Nederland heeft inmiddels veel meer datacenters dan we zelf nodig hebben. We bouwen niet primair voor onze eigen digitale voorzieningen, maar voor anderen. Voor internationale bedrijven die Nederland gebruiken als vestigingslocatie vanwege onze infrastructuur, ligging en soepele toelatingscriteria. Ondertussen blokkeren diezelfde datacenters onze eigen maatschappelijke ontwikkeling.
Land op slot
Dit gebeurt terwijl netcongestie het land op slot zet. Huizen kunnen niet worden aangesloten. Ondernemers krijgen te horen dat uitbreiding pas over vijf tot tien jaar mogelijk is. Bedrijven die willen verduurzamen lopen vast. Overheden spreken over schaarste en noodzakelijke keuzes. Maar die realiteit lijkt niet te gelden voor grootschalige datacenters.
En wat krijgen we ervoor terug? Een handvol banen per locatie
Daar komt bij dat datacenters niet alleen enorme hoeveelheden stroom verbruiken, maar ook water. Voor koeling. In tijden van droogte en toenemende druk op drinkwatervoorraden is dat geen detail, maar een serieus maatschappelijk probleem. En wat krijgen we ervoor terug? Nauwelijks werkgelegenheid. Een handvol banen per locatie. Geen regionale economische motor, maar een zware belasting van ruimte, energie en voorzieningen.
We faciliteren dit alles vooral voor het Amerikaanse grootkapitaal.
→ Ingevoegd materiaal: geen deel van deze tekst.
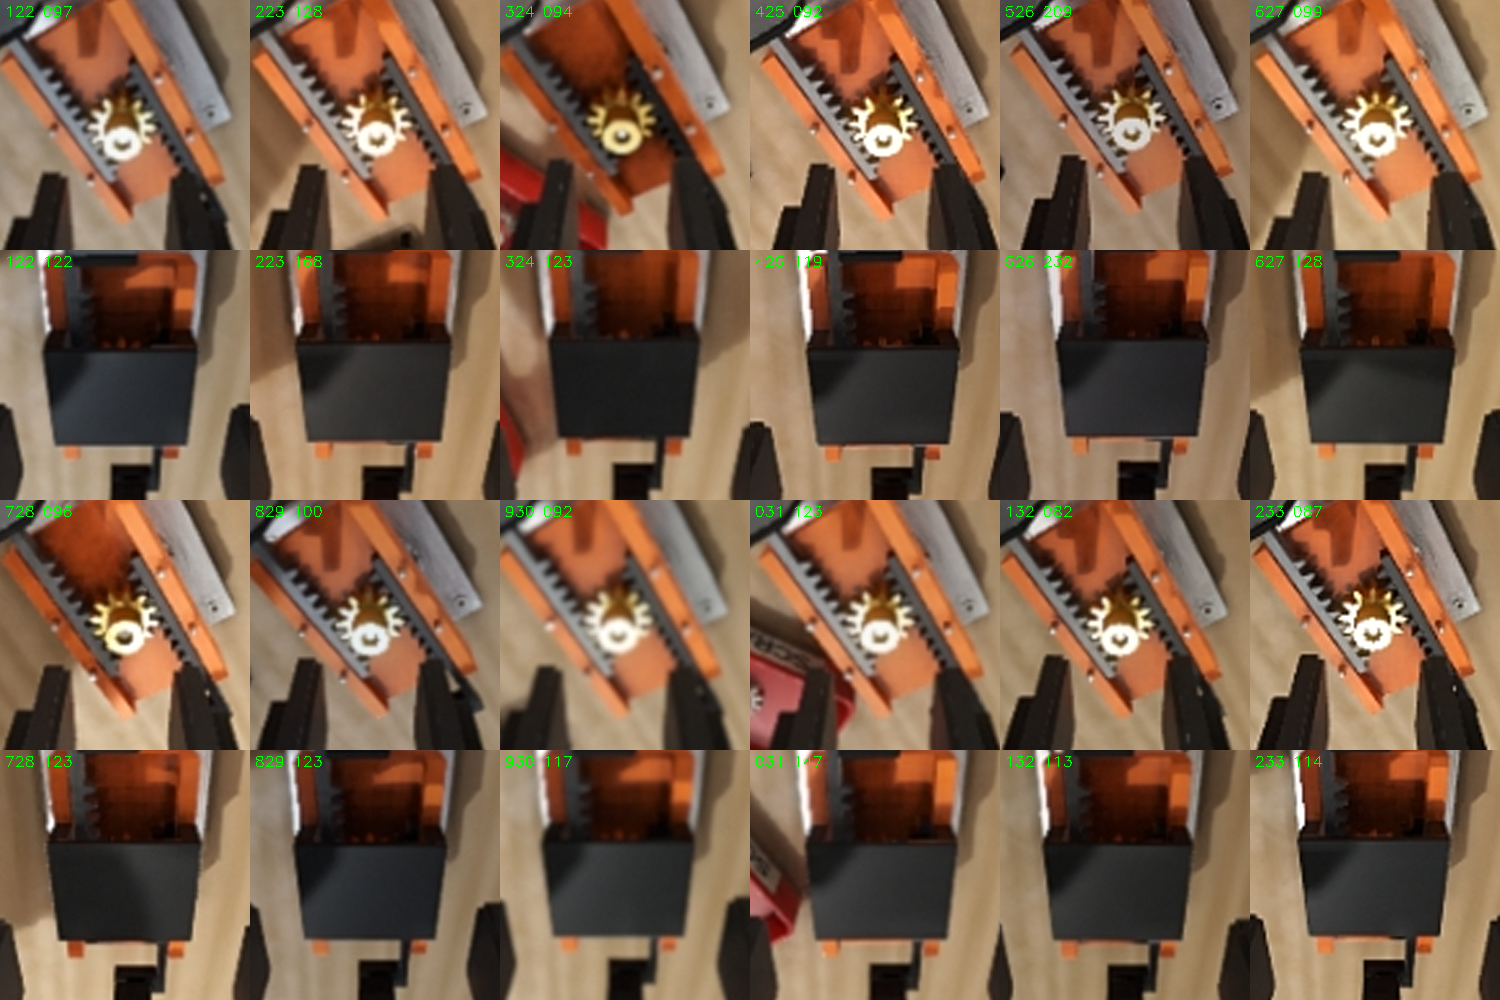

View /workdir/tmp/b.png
Grote techbedrijven die hun winsten elders boeken, hun zeggenschap buiten Europa hebben en onder Amerikaanse wetgeving vallen. Datacenters worden vaak gepresenteerd als neutrale infrastructuur. Dat zijn ze niet. Ze zijn het hart van digitale macht. Wie de servers bezit, bezit de data. En wie de data bezit, heeft invloed.
Cloud Act
Europa waarschuwt hier al jaren voor. Amerikaanse wetgeving zoals de Cloud Act maakt het mogelijk dat Amerikaanse autoriteiten data kunnen opvragen, ook als die data in Europa staat opgeslagen. Dat is geen complottheorie, dat is vastgelegd recht. En dat risico neemt toe naarmate we onze digitale infrastructuur verder uit handen geven.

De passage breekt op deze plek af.